As representatives of black Christianity, the signatories should be commended for having brought attention to several important issues complicating the quality of life for too many black Americans.

However, this letter was counterproductive. Why are black clerics still trying to persuade Democrats to take black concerns seriously? The constructive criticism isn’t of these black religious leaders, necessarily, but with the habit of outsourcing black responsibility and the preoccupation with government to solve the calamities in black society.

Democrats have deliberately taken the black vote for granted since black folk decided en masse to compliantly give their votes to the Democrat party while asking for nothing respectable in return for their faithfulness.

Democrats see no obligation to earn black votes but still receive them; Republicans observe blacks being politically snubbed, its apparent acceptability, and simply don’t see a reason to bother. Though Donald Trump has expressed some interest and sympathy for the concerns of black society, there’s no guarantee that as president, Republicans will act on that interest, meaning the bipartisan habit of ignoring black voters will most likely continue.

Both political parties being indifferent to black problems is a reality but blacks alone are responsible.

Aside from rightly petitioning the government to pass legislation that addresses education – improved quality, school vouchers, and parental choice – and economic issues – reduced regulation, encouraging enterprise zones, and minimizing minimum wage costs to make blacks more employable, black religious leaders shouldn’t plead with politicians to resolve black moral pathologies that can and must be primarily challenged by local churches in their respective communities.

To be certain, the majority of the issues raised in this correspondence are moral problems.

The missive’s full-throated condemnation of the devastating effects of abortion on black communities is spot-on. The catastrophic impact of abortion in black communities and the rates in which black women have abortions is addressed, noting that, “Blacks account for roughly 38% of all abortions in the country though we represent only 13% of the population.” That’s racial self-extermination.

The letter also affirms that because people are “created in God’s image,” innocent human life deserves protection against the “deliberate destruction… in its most vulnerable state.”

Yet the cosigners questioned Clinton (and the inquiry has to be rhetorical considering the topic, whom they addressed) as to what her administration might have done to mitigate the high numbers of black abortions.

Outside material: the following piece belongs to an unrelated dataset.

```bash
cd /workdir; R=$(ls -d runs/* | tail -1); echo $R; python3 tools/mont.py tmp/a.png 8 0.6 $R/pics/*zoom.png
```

Hillary Clinton was the recipient of an award named after racial eugenicist Margret Sanger and is an enthusiastic supporter of abortion up to the point of birth. Democrat party devotion to abortion is religious in nature, and it isn’t changing.

Black church leaders are much better suited to confront the abortion issue – not only because it’s a moral problem – but because of their proximity to the problem. The women having these abortions are members of their local churches and religious institutions. The problem and solution of reducing high abortion rates comes down to moral redemption and black responsibility, and that starts with local church leaders redeeming theologies of life that flatly denounce sexually-destructive behaviors (including abortion as birth control) and encouraging productive ones; not government intervention.

The same goes for the disproportionately high black crime rates that encourage police presence in black neighborhoods.

The delegates of black Christianity were correct in highlighting black criminality, a “calamity” as they called it, but they sought action and resolution from the wrong person, party, and medium.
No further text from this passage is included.